Ein sofortiger Ausstieg aus den Vereinbarungen, wie ihn die Linke zornig fordert, ist allerdings wohl kaum realistisch. „Das wäre so, als würde Deutschland aus der EU und dem Euro zugleich austreten“, sagt SPD-Oberbürgermeister Thomas Jung auf FN–Nachfrage. „Wir wären eine völlig isolierte Verkehrsinsel, Fahrscheine wären ab der Stadtgrenze nicht mehr gültig.“

Nicht sittenwidrig

Vom städtischen Rechtsamt habe er die VGN-Vereinbarungen überprüfen lassen und die Rückmeldung bekommen: Von einer etwaigen Sittenwidrigkeit könne keine Rede sein, die Verträge seien „freiwillig und gültig“, zudem in deutschen Verkehrsverbünden üblich.

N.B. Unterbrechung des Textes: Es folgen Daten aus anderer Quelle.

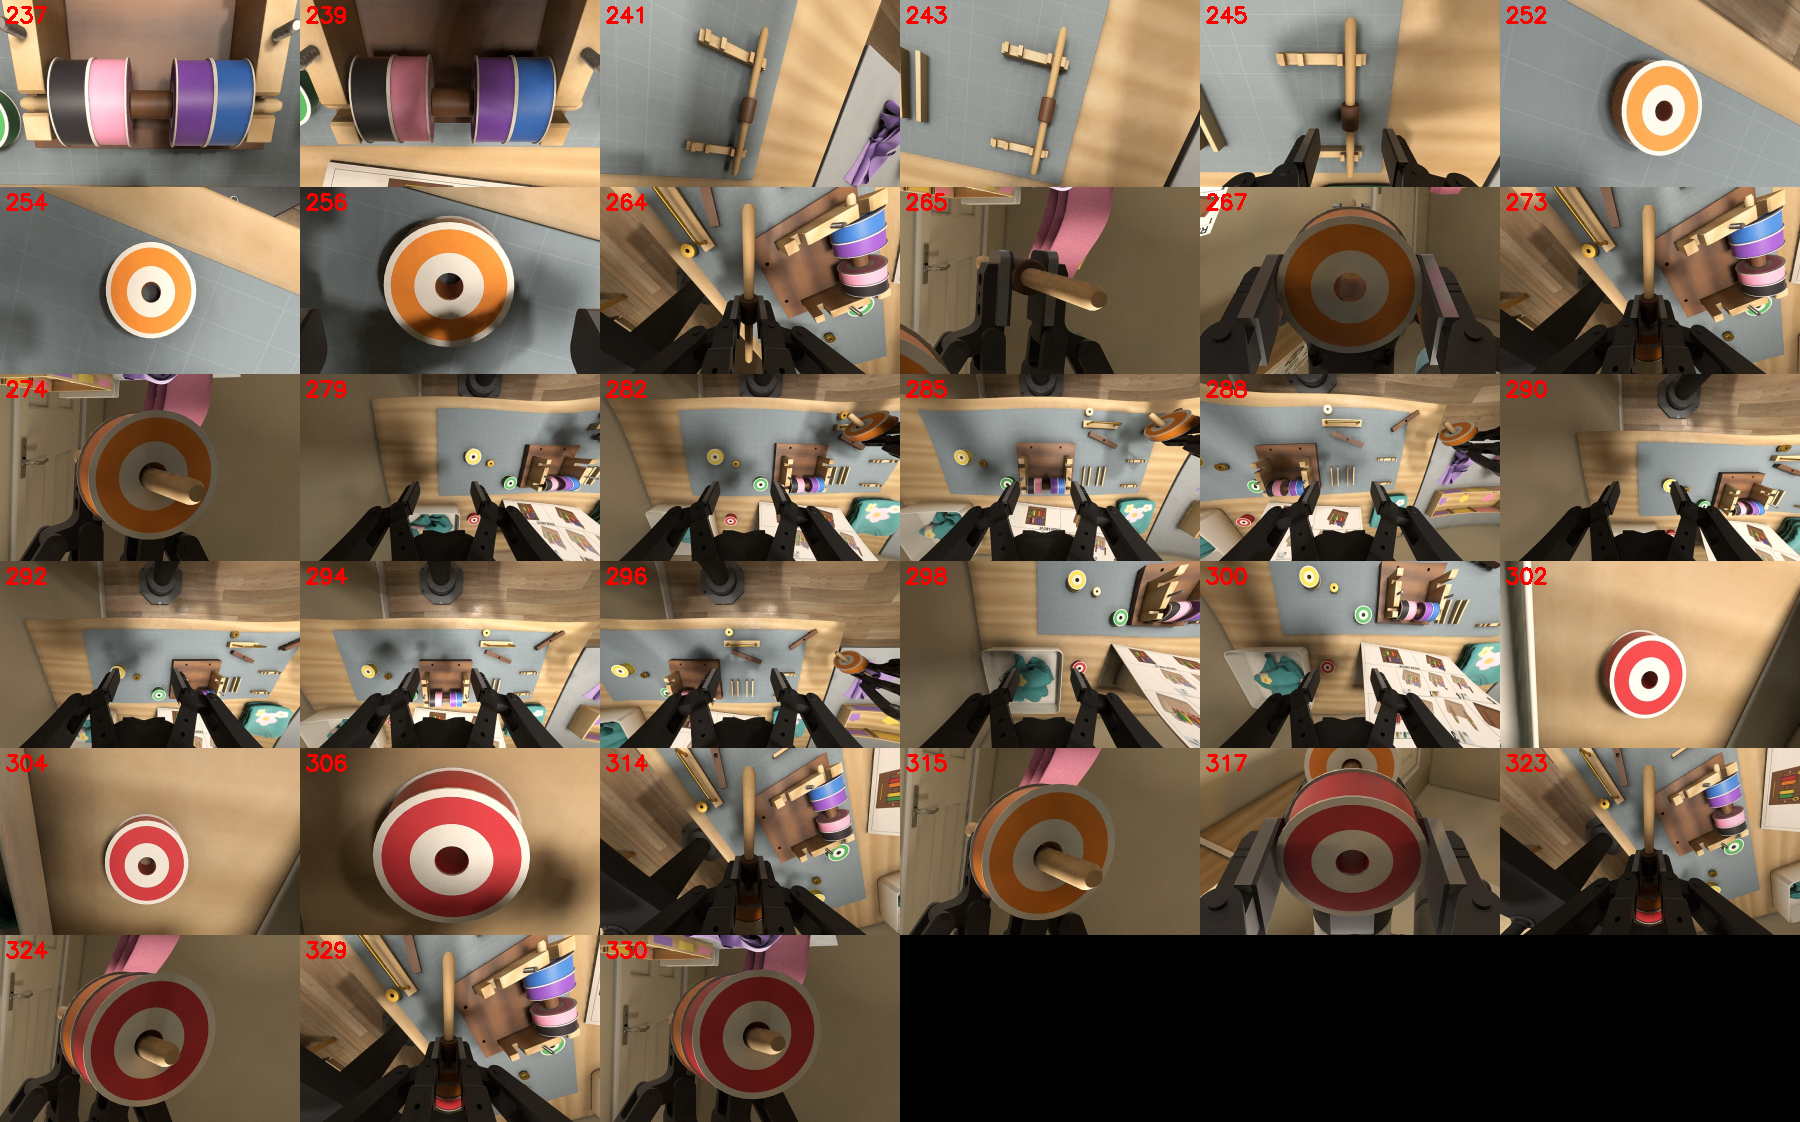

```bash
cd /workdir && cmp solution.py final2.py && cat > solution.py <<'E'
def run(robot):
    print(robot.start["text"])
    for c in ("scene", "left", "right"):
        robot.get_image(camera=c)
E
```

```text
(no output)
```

Dennoch, so Jung, habe er Verständnis für das wachsende Unbehagen, das ihm nun sogar aus den Reihen seiner eigenen Partei entgegenschwappt. „Jedes Jahr eine Erhöhung, das ist auch nicht der Weisheit letzter Schluss“, räumt der OB ein – und will aktiv werden. Lösungen seien jedoch „nur einvernehmlich“ mit allen VGN-Partnern denkbar.

Einen „langen, schwierigen Weg“ prophezeit Fürths Stadtoberhaupt deshalb, einen ersten Schritt werde er aber bereits Mitte September versuchen. Dann steht ein Treffen von vier Oberbürgermeistern und Landräten aus der Region an – mit denen Jung das heikle Thema erörtern möchte.